Derap Kalimantan, Kamis, 9 Januari 2025
Oleh: Marihot Silitonga
Fenomena penolakan istilah “Batak” oleh suku-suku seperti Pakpak, Karo, Simalungun, Mandailing, dan Angkola bukanlah hal baru. Bahkan, sejak tahun 1922, Suku Mandailing telah memenangkan perkara di pengadilan untuk menolak penyebutan tersebut. Penolakan ini berakar pada sejarah panjang dan dinamika identitas budaya di Sumatera Utara.
Asal Usul Istilah “Batak”
Istilah “Batak” pertama kali digunakan oleh masyarakat Melayu untuk merujuk penduduk pedalaman Sumatera yang memiliki budaya berbeda dan belum terpengaruh Islam.

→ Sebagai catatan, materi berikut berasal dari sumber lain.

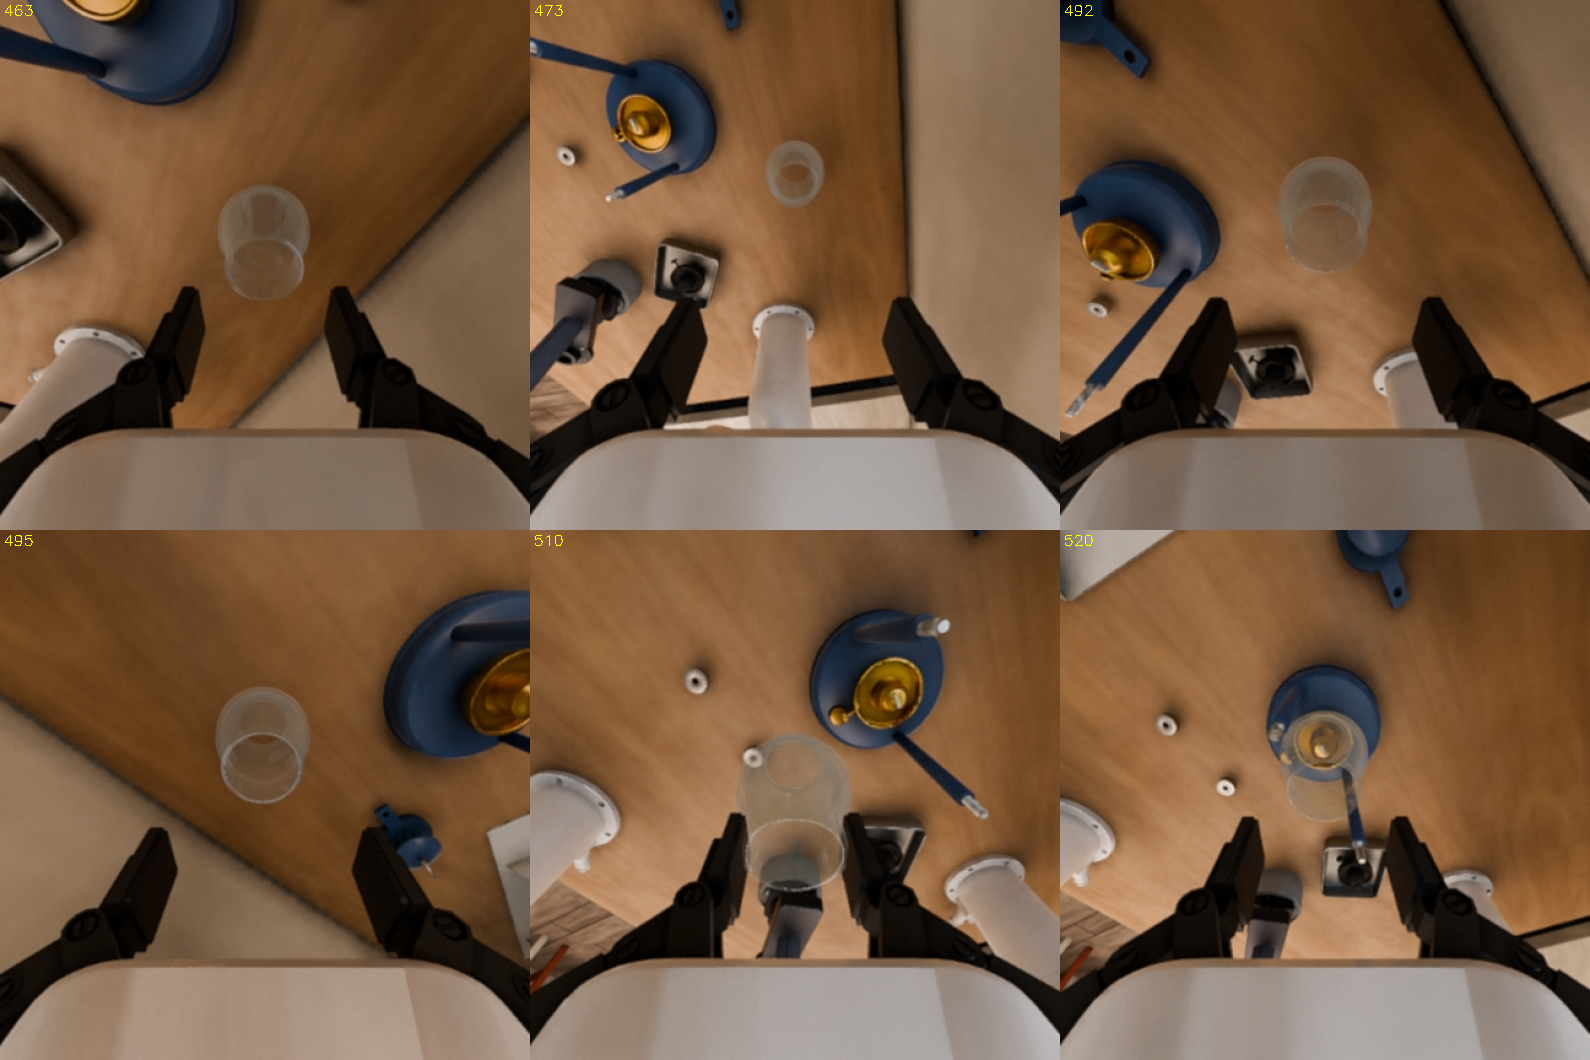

Kolonial Belanda kemudian memopulerkan istilah ini untuk mengidentifikasi beberapa kelompok etnis di Sumatera Utara, termasuk:
Suku Toba
Suku Karo
Suku Simalungun
Suku Mandailing
Suku Pakpak
Suku Angkola
Dalam perkembangannya, istilah “Batak” menjadi identitas bersama bagi kelompok-kelompok ini, terutama melalui peran zending (misi Kristen) dari Rheinische Missionsgesellschaft (RMG) dan gereja HKBP. Suku Toba secara perlahan meleburkan identitas mereka ke dalam istilah “Batak,” namun suku-suku lain merasa terpinggirkan.
Marginalisasi dan Ketegangan Antar-SukuIstilah “Batak” sering diasosiasikan dengan Suku Toba, sehingga suku-suku lain merasa identitas mereka terabaikan. Hal ini menyebabkan marginalisasi budaya, sosial, dan ekonomi bagi beberapa kelompok. Berikut dampaknya:
Suku Karo: Merasa kurang diakui dalam budaya dan tradisi.
Suku Simalungun: Mengalami penurunan pengakuan terhadap adat istiadat mereka.
Suku Mandailing: Kesulitan mempertahankan identitas di tengah dominasi istilah “Batak.”
Suku Pakpak: Menghadapi tekanan untuk meleburkan identitas budaya mereka.
Suku Angkola: Terpinggirkan dalam pengakuan budaya.
Marginalisasi ini semakin terlihat dalam pembangunan ekonomi dan politik. Misalnya, pembangunan besar-besaran di sekitar Danau Toba lebih banyak menguntungkan Suku Toba, sementara kelompok lain merasa tersisih.
Faktor Penyebab Kontroversi
Sejarah dan Politik
Penggunaan istilah “Batak” oleh kolonial Belanda untuk memetakan kelompok etnis tertentu.
Peran zending dalam memperkenalkan agama Kristen dan membentuk identitas “Batak.”
Politisasi identitas “Batak” oleh pemerintah kolonial dan Indonesia.
Identitas dan Eksklusivitas
Istilah “Batak” cenderung eksklusif bagi Suku Toba, sehingga menimbulkan rasa superioritas.
Kurangnya pengakuan terhadap keberagaman suku-suku lain di Sumatera Utara.
Sosial dan Budaya
Perbedaan budaya dan tradisi antar-suku tidak diakomodasi dengan baik, menyebabkan ketegangan sosial.
Pengaruh globalisasi dan media sosial memperkuat stereotip dan eksklusivitas.
Dampak Lain
Kehilangan identitas budaya suku-suku selain Toba.
Konflik internal dan eksternal akibat kurangnya penghargaan terhadap keberagaman.
Solusi untuk Mengatasi Kontroversi
Kontroversi ini membutuhkan langkah konkret untuk menjaga harmoni di Sumatera Utara. Beberapa upaya yang dapat dilakukan meliputi:
Dialog Antar-Suku: Mengadakan diskusi terbuka untuk membangun pemahaman dan toleransi.
Pendidikan Budaya: Mengajarkan pentingnya keberagaman budaya di sekolah dan komunitas.
Promosi Inklusivitas: Menghargai tradisi masing-masing suku tanpa mereduksi identitas mereka.
Kebijakan Pemerintah: Membuat kebijakan yang mendukung keberagaman budaya, termasuk menggunakan istilah yang lebih netral seperti “Masyarakat Sumatera Utara” atau “Kelompok Etnis Sumatera Utara.”
Kesimpulan
Penggunaan istilah “Batak” yang awalnya bertujuan sebagai identitas kolektif kini menjadi sumber marginalisasi. Untuk mencegah ketegangan lebih lanjut, perlu diupayakan penghargaan terhadap identitas unik setiap suku di Sumatera Utara. Dengan demikian, keberagaman dapat menjadi kekuatan bersama dalam menjaga persatuan dan kesatuan bangsa.(**).